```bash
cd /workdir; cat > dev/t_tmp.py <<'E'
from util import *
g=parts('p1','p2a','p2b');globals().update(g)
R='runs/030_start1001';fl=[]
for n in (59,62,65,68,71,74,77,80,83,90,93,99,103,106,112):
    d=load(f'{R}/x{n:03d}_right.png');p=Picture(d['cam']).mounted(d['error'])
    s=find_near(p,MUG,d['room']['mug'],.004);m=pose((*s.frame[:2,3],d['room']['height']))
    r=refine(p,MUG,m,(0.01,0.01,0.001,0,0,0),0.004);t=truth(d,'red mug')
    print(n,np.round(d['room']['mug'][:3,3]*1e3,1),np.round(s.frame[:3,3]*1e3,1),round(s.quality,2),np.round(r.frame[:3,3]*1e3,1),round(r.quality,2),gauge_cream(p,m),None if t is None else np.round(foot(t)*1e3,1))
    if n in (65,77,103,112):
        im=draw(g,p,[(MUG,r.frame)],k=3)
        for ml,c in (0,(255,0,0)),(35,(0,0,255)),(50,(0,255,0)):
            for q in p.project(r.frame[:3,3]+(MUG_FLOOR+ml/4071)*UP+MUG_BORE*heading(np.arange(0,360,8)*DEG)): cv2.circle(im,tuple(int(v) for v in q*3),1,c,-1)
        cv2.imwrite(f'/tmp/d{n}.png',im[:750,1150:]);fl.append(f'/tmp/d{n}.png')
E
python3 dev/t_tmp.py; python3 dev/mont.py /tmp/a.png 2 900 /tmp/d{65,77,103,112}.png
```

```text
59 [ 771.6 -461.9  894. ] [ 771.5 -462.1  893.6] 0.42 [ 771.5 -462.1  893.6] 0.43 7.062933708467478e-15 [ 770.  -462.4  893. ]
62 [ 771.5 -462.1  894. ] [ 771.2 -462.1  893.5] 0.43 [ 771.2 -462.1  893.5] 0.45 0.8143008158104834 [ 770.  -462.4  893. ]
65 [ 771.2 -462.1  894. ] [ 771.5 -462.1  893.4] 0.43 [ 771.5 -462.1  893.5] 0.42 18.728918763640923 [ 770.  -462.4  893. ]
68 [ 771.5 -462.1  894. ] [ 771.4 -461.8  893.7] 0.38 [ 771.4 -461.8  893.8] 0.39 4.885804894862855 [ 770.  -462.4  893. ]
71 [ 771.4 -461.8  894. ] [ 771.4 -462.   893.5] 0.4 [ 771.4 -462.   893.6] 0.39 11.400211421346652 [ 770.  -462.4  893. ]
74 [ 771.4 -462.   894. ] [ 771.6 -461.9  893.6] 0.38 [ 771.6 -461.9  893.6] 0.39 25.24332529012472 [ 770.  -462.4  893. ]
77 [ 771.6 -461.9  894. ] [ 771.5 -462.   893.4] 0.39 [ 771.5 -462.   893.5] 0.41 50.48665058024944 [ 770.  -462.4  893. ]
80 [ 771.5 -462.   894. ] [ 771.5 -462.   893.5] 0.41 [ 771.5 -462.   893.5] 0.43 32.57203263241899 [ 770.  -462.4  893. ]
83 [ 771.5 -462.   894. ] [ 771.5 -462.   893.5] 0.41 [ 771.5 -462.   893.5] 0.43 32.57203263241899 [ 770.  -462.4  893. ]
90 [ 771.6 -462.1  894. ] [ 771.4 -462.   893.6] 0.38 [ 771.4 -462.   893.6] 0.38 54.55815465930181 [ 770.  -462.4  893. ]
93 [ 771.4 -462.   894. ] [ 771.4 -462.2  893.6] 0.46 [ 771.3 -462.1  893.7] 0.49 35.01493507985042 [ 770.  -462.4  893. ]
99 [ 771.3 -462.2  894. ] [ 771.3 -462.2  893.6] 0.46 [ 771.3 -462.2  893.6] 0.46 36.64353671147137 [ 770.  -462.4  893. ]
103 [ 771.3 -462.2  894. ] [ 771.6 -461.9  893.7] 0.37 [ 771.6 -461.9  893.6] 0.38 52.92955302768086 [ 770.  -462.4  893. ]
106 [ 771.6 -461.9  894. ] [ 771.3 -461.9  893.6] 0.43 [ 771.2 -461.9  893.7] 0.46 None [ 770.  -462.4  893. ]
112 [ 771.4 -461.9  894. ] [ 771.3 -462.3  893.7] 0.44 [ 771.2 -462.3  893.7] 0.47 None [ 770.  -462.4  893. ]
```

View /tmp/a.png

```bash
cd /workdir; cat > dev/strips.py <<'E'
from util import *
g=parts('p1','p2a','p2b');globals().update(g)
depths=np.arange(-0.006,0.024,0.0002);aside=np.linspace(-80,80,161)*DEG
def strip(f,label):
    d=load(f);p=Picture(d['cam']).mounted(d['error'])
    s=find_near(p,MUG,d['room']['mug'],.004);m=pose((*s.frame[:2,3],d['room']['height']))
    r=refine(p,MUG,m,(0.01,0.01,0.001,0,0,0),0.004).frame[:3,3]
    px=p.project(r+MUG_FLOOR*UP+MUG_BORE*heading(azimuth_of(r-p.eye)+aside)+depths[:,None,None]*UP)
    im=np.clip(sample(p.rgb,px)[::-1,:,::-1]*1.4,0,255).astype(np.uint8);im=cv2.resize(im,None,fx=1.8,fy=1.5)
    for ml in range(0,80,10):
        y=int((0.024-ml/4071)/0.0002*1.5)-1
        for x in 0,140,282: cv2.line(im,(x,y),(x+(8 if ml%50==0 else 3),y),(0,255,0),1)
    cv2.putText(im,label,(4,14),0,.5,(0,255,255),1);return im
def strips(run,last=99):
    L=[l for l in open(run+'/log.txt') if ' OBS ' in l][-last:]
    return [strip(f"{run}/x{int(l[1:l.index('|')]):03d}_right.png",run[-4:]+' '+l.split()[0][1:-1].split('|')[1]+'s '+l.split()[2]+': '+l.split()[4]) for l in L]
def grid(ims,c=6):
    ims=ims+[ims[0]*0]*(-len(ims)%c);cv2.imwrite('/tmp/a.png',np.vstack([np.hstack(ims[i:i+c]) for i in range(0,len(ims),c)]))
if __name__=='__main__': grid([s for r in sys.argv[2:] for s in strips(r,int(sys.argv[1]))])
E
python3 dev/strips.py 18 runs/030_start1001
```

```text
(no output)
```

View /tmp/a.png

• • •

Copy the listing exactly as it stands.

```bash
cd /workdir; cat > dev/t_tmp.py <<'E'
from util import *
g=parts('p1','p2a','p2b');globals().update(g)
R='runs/030_start1001';fl=[]
for n in (59,62,65,68,71,74,77,80,83,90,93,99,103,106,112):
    d=load(f'{R}/x{n:03d}_right.png');p=Picture(d['cam']).mounted(d['error'])
    s=find_near(p,MUG,d['room']['mug'],.004);m=pose((*s.frame[:2,3],d['room']['height']))
    r=refine(p,MUG,m,(0.01,0.01,0.001,0,0,0),0.004);t=truth(d,'red mug')
    print(n,np.round(d['room']['mug'][:3,3]*1e3,1),np.round(s.frame[:3,3]*1e3,1),round(s.quality,2),np.round(r.frame[:3,3]*1e3,1),round(r.quality,2),gauge_cream(p,m),None if t is None else np.round(foot(t)*1e3,1))
    if n in (65,77,103,112):
        im=draw(g,p,[(MUG,r.frame)],k=3)
        for ml,c in (0,(255,0,0)),(35,(0,0,255)),(50,(0,255,0)):
            for q in p.project(r.frame[:3,3]+(MUG_FLOOR+ml/4071)*UP+MUG_BORE*heading(np.arange(0,360,8)*DEG)): cv2.circle(im,tuple(int(v) for v in q*3),1,c,-1)
        cv2.imwrite(f'/tmp/d{n}.png',im[:750,1150:]);fl.append(f'/tmp/d{n}.png')
E
python3 dev/t_tmp.py; python3 dev/mont.py /tmp/a.png 2 900 /tmp/d{65,77,103,112}.png
```

```text
59 [ 771.6 -461.9  894. ] [ 771.5 -462.1  893.6] 0.42 [ 771.5 -462.1  893.6] 0.43 7.062933708467478e-15 [ 770.  -462.4  893. ]
62 [ 771.5 -462.1  894. ] [ 771.2 -462.1  893.5] 0.43 [ 771.2 -462.1  893.5] 0.45 0.8143008158104834 [ 770.  -462.4  893. ]
65 [ 771.2 -462.1  894. ] [ 771.5 -462.1  893.4] 0.43 [ 771.5 -462.1  893.5] 0.42 18.728918763640923 [ 770.  -462.4  893. ]
68 [ 771.5 -462.1  894. ] [ 771.4 -461.8  893.7] 0.38 [ 771.4 -461.8  893.8] 0.39 4.885804894862855 [ 770.  -462.4  893. ]
71 [ 771.4 -461.8  894. ] [ 771.4 -462.   893.5] 0.4 [ 771.4 -462.   893.6] 0.39 11.400211421346652 [ 770.  -462.4  893. ]
74 [ 771.4 -462.   894. ] [ 771.6 -461.9  893.6] 0.38 [ 771.6 -461.9  893.6] 0.39 25.24332529012472 [ 770.  -462.4  893. ]
77 [ 771.6 -461.9  894. ] [ 771.5 -462.   893.4] 0.39 [ 771.5 -462.   893.5] 0.41 50.48665058024944 [ 770.  -462.4  893. ]
80 [ 771.5 -462.   894. ] [ 771.5 -462.   893.5] 0.41 [ 771.5 -462.   893.5] 0.43 32.57203263241899 [ 770.  -462.4  893. ]
83 [ 771.5 -462.   894. ] [ 771.5 -462.   893.5] 0.41 [ 771.5 -462.   893.5] 0.43 32.57203263241899 [ 770.  -462.4  893. ]
90 [ 771.6 -462.1  894. ] [ 771.4 -462.   893.6] 0.38 [ 771.4 -462.   893.6] 0.38 54.55815465930181 [ 770.  -462.4  893. ]
93 [ 771.4 -462.   894. ] [ 771.4 -462.2  893.6] 0.46 [ 771.3 -462.1  893.7] 0.49 35.01493507985042 [ 770.  -462.4  893. ]
99 [ 771.3 -462.2  894. ] [ 771.3 -462.2  893.6] 0.46 [ 771.3 -462.2  893.6] 0.46 36.64353671147137 [ 770.  -462.4  893. ]
103 [ 771.3 -462.2  894. ] [ 771.6 -461.9  893.7] 0.37 [ 771.6 -461.9  893.6] 0.38 52.92955302768086 [ 770.  -462.4  893. ]
106 [ 771.6 -461.9  894. ] [ 771.3 -461.9  893.6] 0.43 [ 771.2 -461.9  893.7] 0.46 None [ 770.  -462.4  893. ]
112 [ 771.4 -461.9  894. ] [ 771.3 -462.3  893.7] 0.44 [ 771.2 -462.3  893.7] 0.47 None [ 770.  -462.4  893. ]
```

View /tmp/a.png

```bash
cd /workdir; cat > dev/strips.py <<'E'
from util import *
g=parts('p1','p2a','p2b');globals().update(g)
depths=np.arange(-0.006,0.024,0.0002);aside=np.linspace(-80,80,161)*DEG
def strip(f,label):
    d=load(f);p=Picture(d['cam']).mounted(d['error'])
    s=find_near(p,MUG,d['room']['mug'],.004);m=pose((*s.frame[:2,3],d['room']['height']))
    r=refine(p,MUG,m,(0.01,0.01,0.001,0,0,0),0.004).frame[:3,3]
    px=p.project(r+MUG_FLOOR*UP+MUG_BORE*heading(azimuth_of(r-p.eye)+aside)+depths[:,None,None]*UP)
    im=np.clip(sample(p.rgb,px)[::-1,:,::-1]*1.4,0,255).astype(np.uint8);im=cv2.resize(im,None,fx=1.8,fy=1.5)
    for ml in range(0,80,10):
        y=int((0.024-ml/4071)/0.0002*1.5)-1
        for x in 0,140,282: cv2.line(im,(x,y),(x+(8 if ml%50==0 else 3),y),(0,255,0),1)
    cv2.putText(im,label,(4,14),0,.5,(0,255,255),1);return im
def strips(run,last=99):
    L=[l for l in open(run+'/log.txt') if ' OBS ' in l][-last:]
    return [strip(f"{run}/x{int(l[1:l.index('|')]):03d}_right.png",run[-4:]+' '+l.split()[0][1:-1].split('|')[1]+'s '+l.split()[2]+': '+l.split()[4]) for l in L]
def grid(ims,c=6):
    ims=ims+[ims[0]*0]*(-len(ims)%c);cv2.imwrite('/tmp/a.png',np.vstack([np.hstack(ims[i:i+c]) for i in range(0,len(ims),c)]))
if __name__=='__main__': grid([s for r in sys.argv[2:] for s in strips(r,int(sys.argv[1]))])
E
python3 dev/strips.py 18 runs/030_start1001
```

```text
(no output)
```

View /tmp/a.png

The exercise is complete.